Recap
Let’s just do a small recap what Dependency Injection means. The DI pattern’s main goal is to decouple objects and their dependencies. To separate concerns, we are using this structure nearly every time:
- interface which defines the provided functionality
- service class which provides the functionality defined in the interface
- container that allows client classes/objects to use the functionality defined in the interface
The interface, our helpful dictator
DI always involves an interface, which dictates the functionality of the implementation. In Xamarin Forms, the interface rests inside the PCL/common project:
public interface IOsVersionService
{
string GetOsVersion { get; }
}
This interface gets the current installed version of the operating system. The next step ist to create the platform implementation, which is commonly defined as a service class.
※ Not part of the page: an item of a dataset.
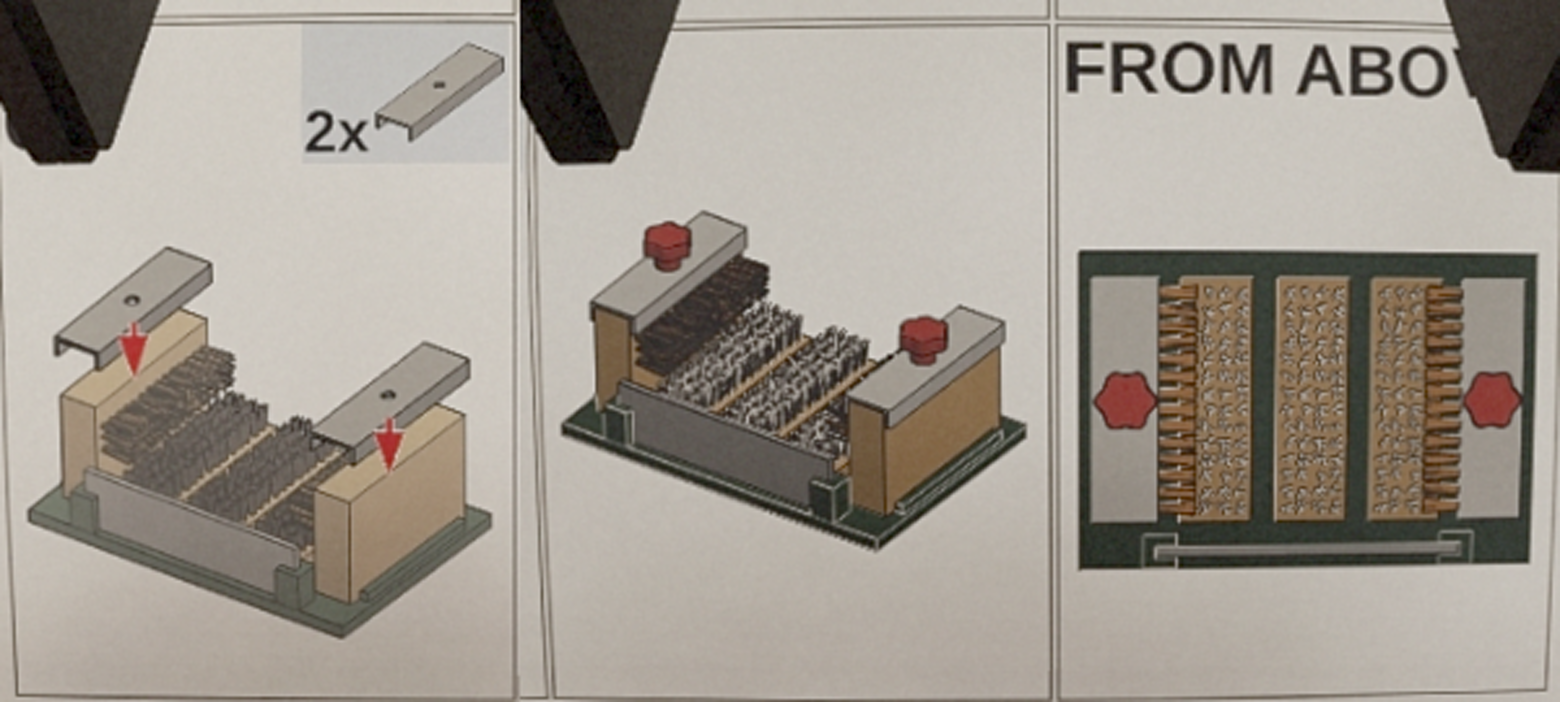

Platform Implementation (service class)
We need to implement the service class for each platform. The setup is pretty easy, just add a new class and implement the interface for each platform:
Tip: I am using a separate folder for platform implementations and set it to be a namespace provider. This makes it easier to maintain and I keep the same structure in all platform projects.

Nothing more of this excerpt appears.